I. Representatividade e representação política: embora sejam temas diferentes, eles são correlatos. A representatividade tem uma dimensão mais simbólica que estrutural e aponta para a necessidade de se romper com o modelo de “história única” de negras e negros apresentados em jornais, revistas, livros didáticos, programas de entretenimento etc. Por trás do lema “representatividade importa” está a busca por aumentar a diversidade e dar maior visibilidade à participação de negras e negros em diferentes setores da sociedade, rompendo com estereótipos e preconceitos e promovendo imagens mais positivas e múltiplas das pessoas negras.

A representação política, por sua vez, diz respeito à ampliação da participação de negras e negros na política institucional. O aumento da participação, em especial de mulheres negras, na política institucional tem um importante papel em mitigar déficits democráticos. Elas atuam como “surrogate representatives”, pois há evidências de que mulheres negras em cargos legislativos que advogam em prol de outros grupos vulneráveis contribuem para democratizar as decisões internas a seus partidos e revertem a invisibilidade histórica de pessoas negras em espaços de poder político.
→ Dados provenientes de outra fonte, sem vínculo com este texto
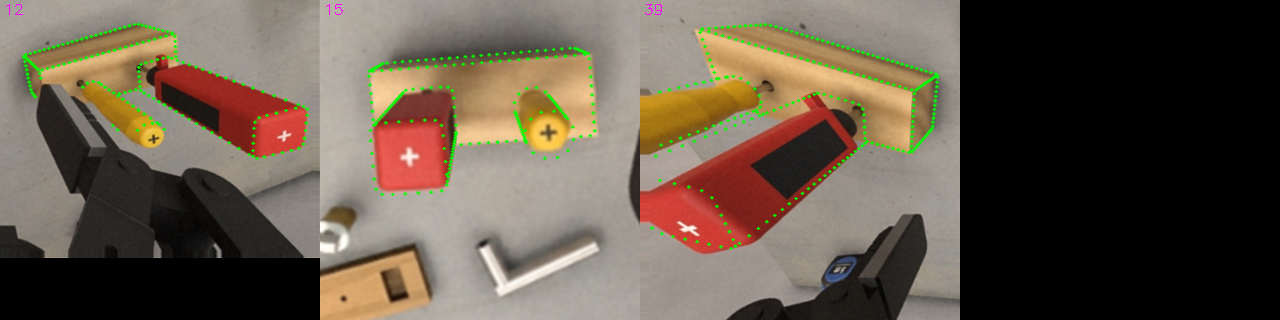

II. Equidade no mercado de trabalho: apesar das políticas de ação afirmativa em curso atualmente no Brasil, a participação da população negra no mercado de trabalho ainda é bastante limitada aos setores de serviços e cuidado. Cargos de gerências e executivos de alto escalão ainda seguem destinados quase que exclusivamente às pessoas brancas. Nas universidades, há poucos docentes negros em programas de pós-graduação em quase todas as áreas. Por isso, o debate sobre equidade e proporcionalidade no mercado de trabalho é tão importante para o combate ao racismo atualmente.

III. Reforma do Sistema de Justiça Criminal: atualmente 75% das pessoas mortas pela polícia no Brasil são negras e 61% dos detidos. Além disso, 40% das pessoas presas não foram julgadas. Diante desses dados, ativistas dos movimentos negros vêm chamando a atenção para o que consideram ser o “genocídio da juventude negra” e apresentado propostas para a reformulação do sistema de justiça criminal. As propostas de reforma pedem o fim da guerra às drogas, desmilitarização da polícia e criação de uma polícia cidadã, criação de um protocolo de padronização dos dados e informações gerais sobre a segurança pública a ser utilizado em todo o território nacional, eliminação efetiva dos chamados autos de resistência e comunicação imediata da ocorrência de crime aos órgãos periciais, discussão de um Plano Nacional de Redução de Homicídios, entre outras medidas.